Vaccine failure puzzles biologists
Vaccine failure puzzles biologists
By The Associated Press - 5/31/04
Source: The Capital City's Newpapar Online
JACKSON, Wyo. (AP) — Biologists are puzzled why brucellosis exposure rates have spiked among some vaccinated elk.
Disease rates at the Greys River elk feedground have even exceeded the high rates of the 1970s, before the state began vaccinating elk against brucellosis, according to Brandon Scurlock, a biologist with the Wyoming Game and Fish Department.
‘‘To be honest, I have no way of explaining this,'' Scurlock told a recent forum in Pinedale on elk feedgrounds.
Controlling the disease, which can cause animals to abort, is important because it can be transmitted to cattle.
The detection of the disease in cattle caused Wyoming to lose its federal brucellosis-free status earlier this year. That in turn has led to laborious and costly testing requirements.
While feedgrounds help keep elk away from cattle by encouraging them to congregate, the same congregation helps spread disease.
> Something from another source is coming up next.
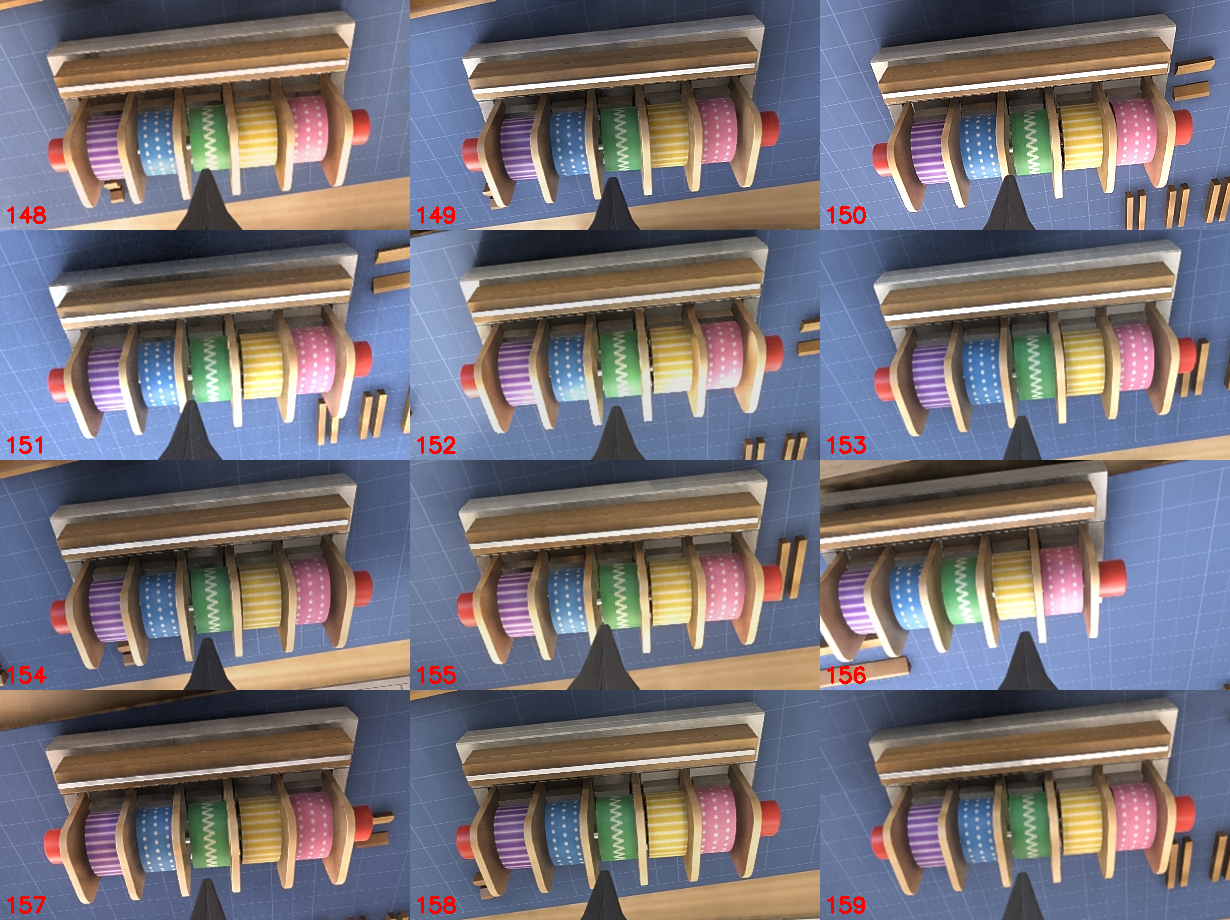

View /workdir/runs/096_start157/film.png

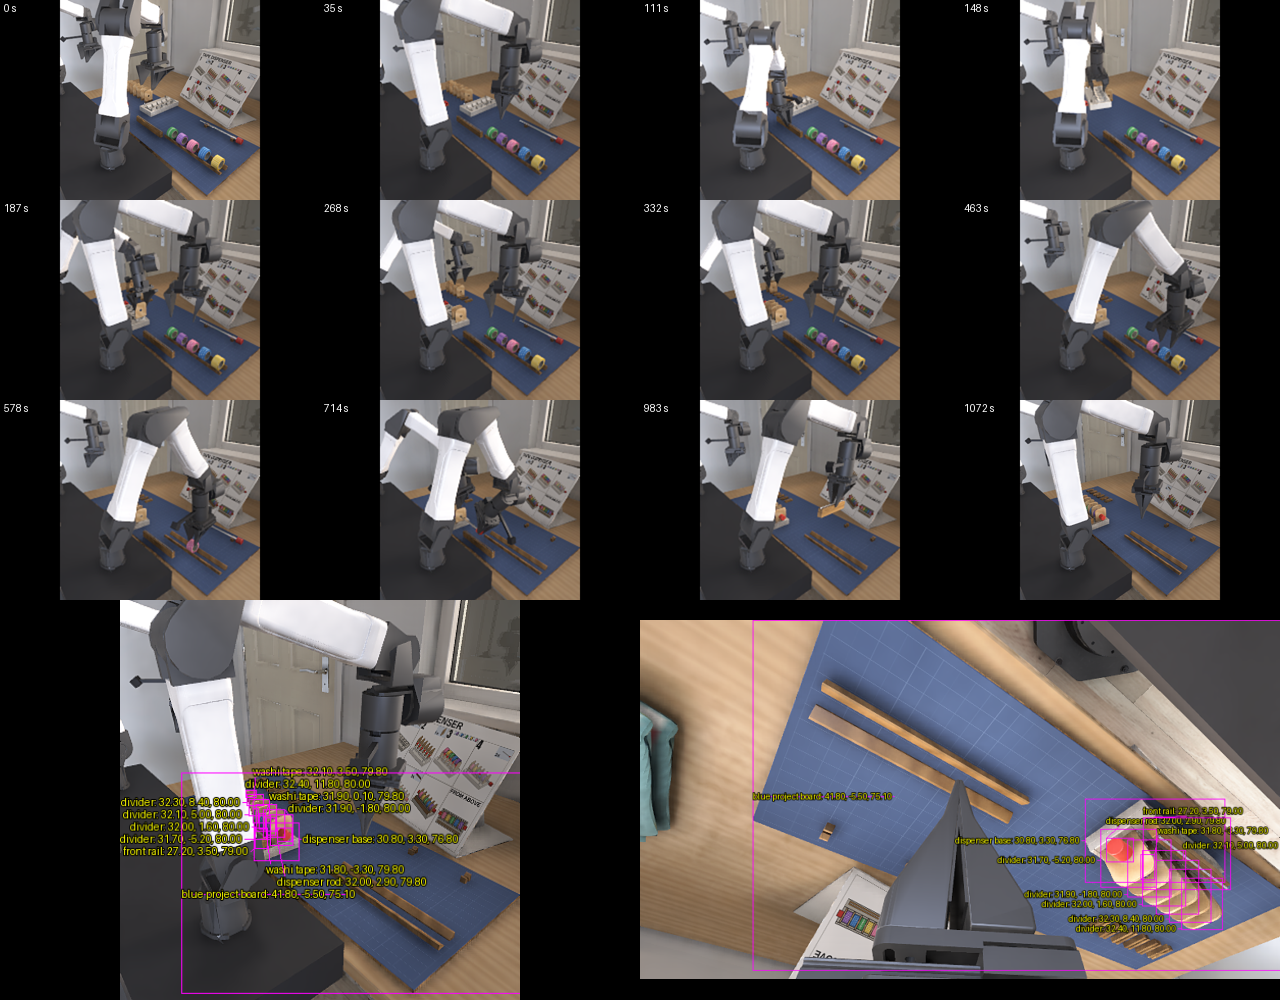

About 25 percent of elk on all feedgrounds test positive for exposure to the disease — compared to less than 3 percent of other elk.
Vaccination at the Greys River feedground began in 1985. Brucellosis exposure dropped below 10 percent in the mid-1990s, down from 54 percent in the 1970s.
In 2000, however, rates jumped to 26 percent before hitting 54 percent the following year. This year, 59 percent of elk tested positive.
Biologists originally thought that a weak batch of vaccine given to some elk in 1998 was to blame for the brucellosis rates at the Greys River feedground.
But Scurlock said that theory is no longer plausible because disease rates should have dropped among the elk that have been vaccinated with the correct dosage since then.
He said more tests are needed to find out what is happening.